Wednesday, January 5, 2011

Regarding “Miracles” - Running from Horses?

I left my last posting with a Trinitarian stutterance: perhaps, perhaps, perhaps God loves us that much (to be born a baby in a stable, to come down and hang with us homies, so save us by showing us how to be human, and to introduce us to the God he invited us to address as he did – Father.)   That God would do that is what C.S. Lewis calls “The Grand Miracle.”  This morning in the crisp darkness, I finished the book, Miracles, that had sat on my “must read” bookpile for ten years since it had caught my eye on the bargain rack at Borders back in Detroit.  I bought it because of its author, and in spite of its subject. 

You see, I doubt miracles.


Despite this doubt, my admiration for Lewis had drawn me over those ten years to make exactly three attempts to read it, but I had given in to sleep or whatever was on my mind.  So the book had grown three bookmarks in the early pages, none of which had taken me in subsequent attempts to pages I had remembered having read. 

Perhaps it was one of Lewis’s refuted “special providences” that had led me to find Miracles in audio book format at the library, enabling me to listen to it on my morning walks this week.  This fourth attempt to get through the book was successful; on the snow-covered hilly streets, you see, I can’t nod off; I’d fall.  And I can’t stop reading and start daydreaming; the audio continues to play, pulling my mind along as if it were Lewis’s canine companion. 

While not being able to stop provides the advantage of persistence, it also has the disadvantage of making note-taking impossible, or at best impractical.  As a result, my mind gets as much exercise as my legs, accumulating and juggling concepts, images, and turns of language until I can get back to me desk and jot them down.

If the first gift of the book was to open my mind to the possibility (perhaps, perhaps, perhaps) of the reality of The Grand Miracle, the incarnation of God (in the crib with us homies), it was a particular image that, in the parlance of Malcolm Gladwell in The Tipping Point, “stuck” with me: running from horses. 
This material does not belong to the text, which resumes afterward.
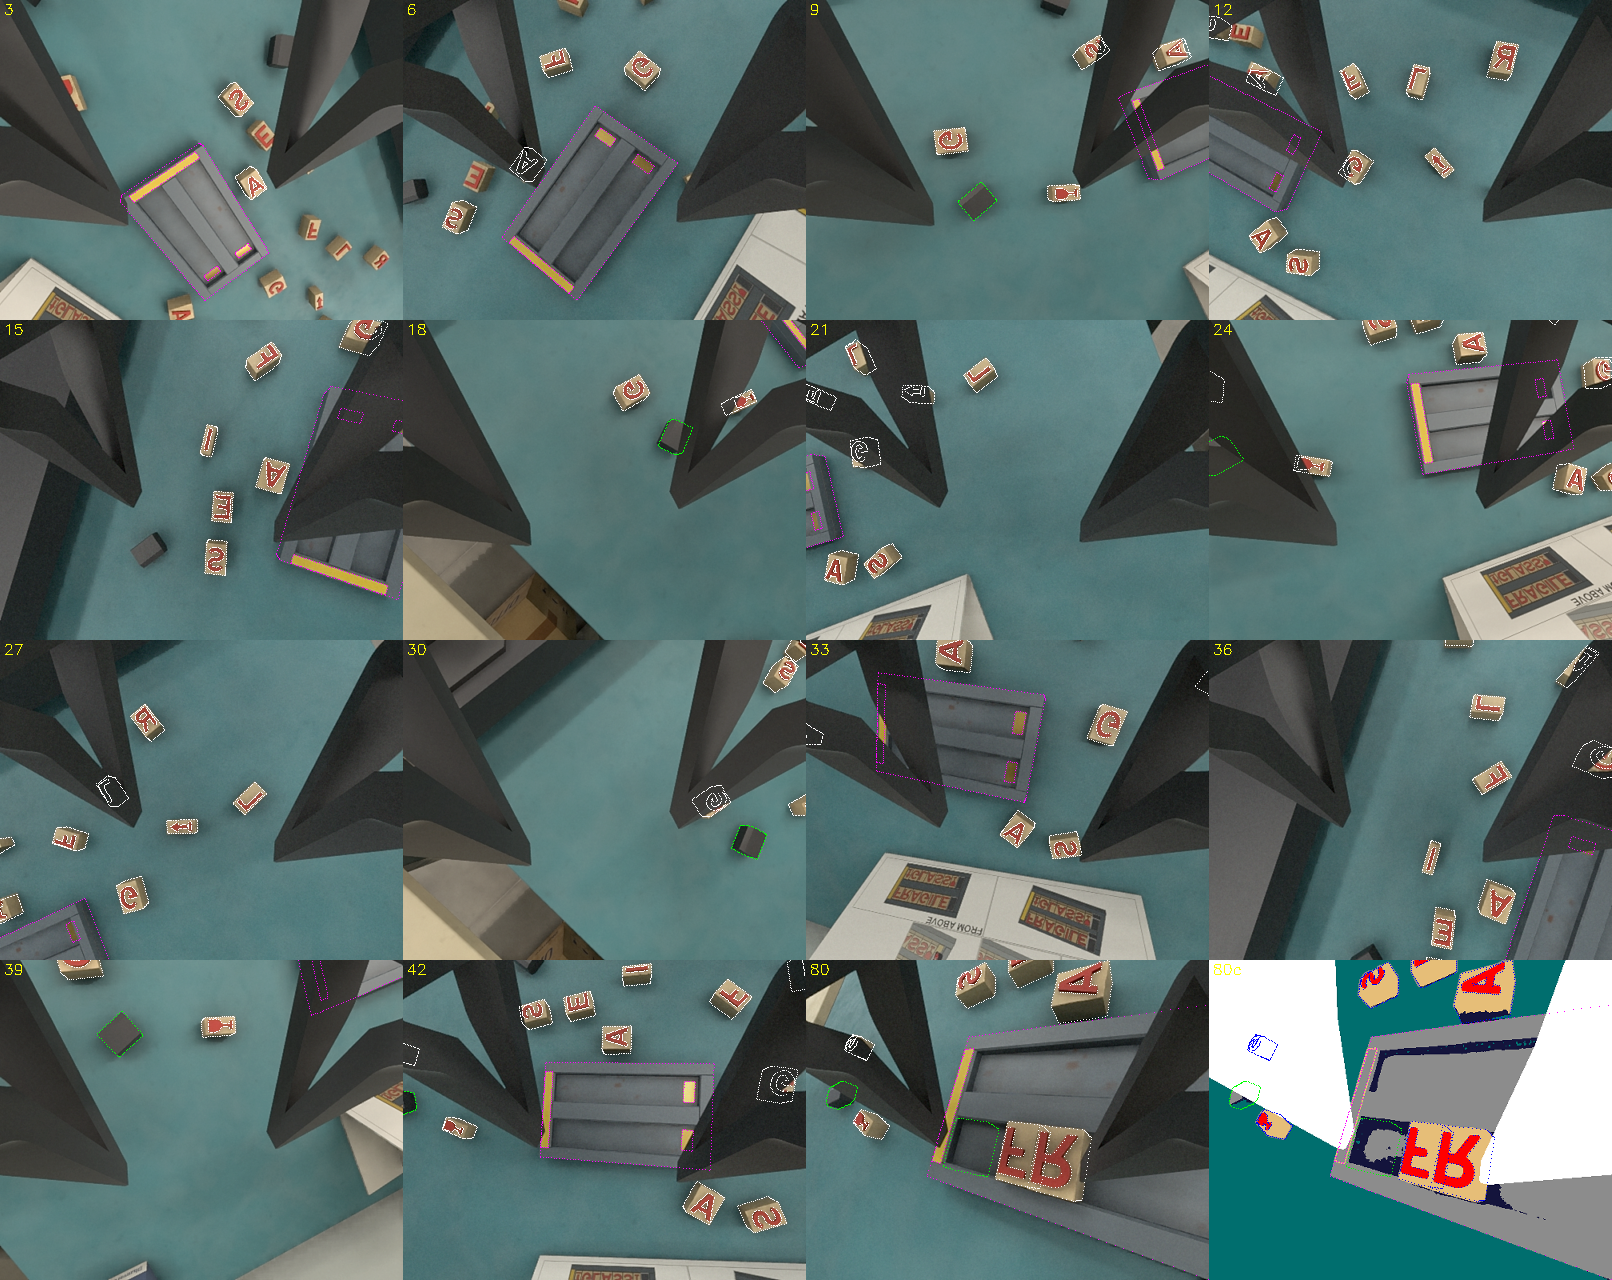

Gladwell says that what makes a message effective is its “stickiness”, that we remember something about it, and can’t shake it off.  But in this case, I was like half of the Velcro, waiting for the other half to come close enough to grab on.  I’d like to believe, you see.  While I continue to enjoy Karen Armstrong’s academic and dispassionate analysis of religion, there was something about Lewis that fit like old shoes, like an old sweater that had fallen back behind the closet that had a smell of memory, like an old song that took me to a time when I was somehow, in some way, more real, more authentic, more connected to mystery perhaps.

Lewis had spoken in the middle of the book of the connection of the spiritual to the natural being like the centaur, comfortable with both his spiritual and natural parts.  It had sparked in me a vague hope, or perhaps more honestly a hunger.    Like a Mahler symphony, he ends the book with a return to that theme, but in full crescendo, making a final plea for the reader to set aside a kind of lazy pantheism and put on faith, accepting The Grand Miracle for the true “Nature” that it is despite what we fear will be its blinding brightness.  

To shrink back before all that can be called Nature into negative spirituality is as if we ran away from horses instead of learning to ride…These small and perishable bodies have been given to us as ponies are given to schoolboys.  We must learn to manage: not that we may some day be free of horses altogether but that some day we may ride bare-back, confident and rejoicing, those greater mounts, those winged, shining, and world-shaking horses which perhaps even now expect us with impatience, pawing and snorting in the King’s stable.

New Year's resolution suggestion: let's saddle up!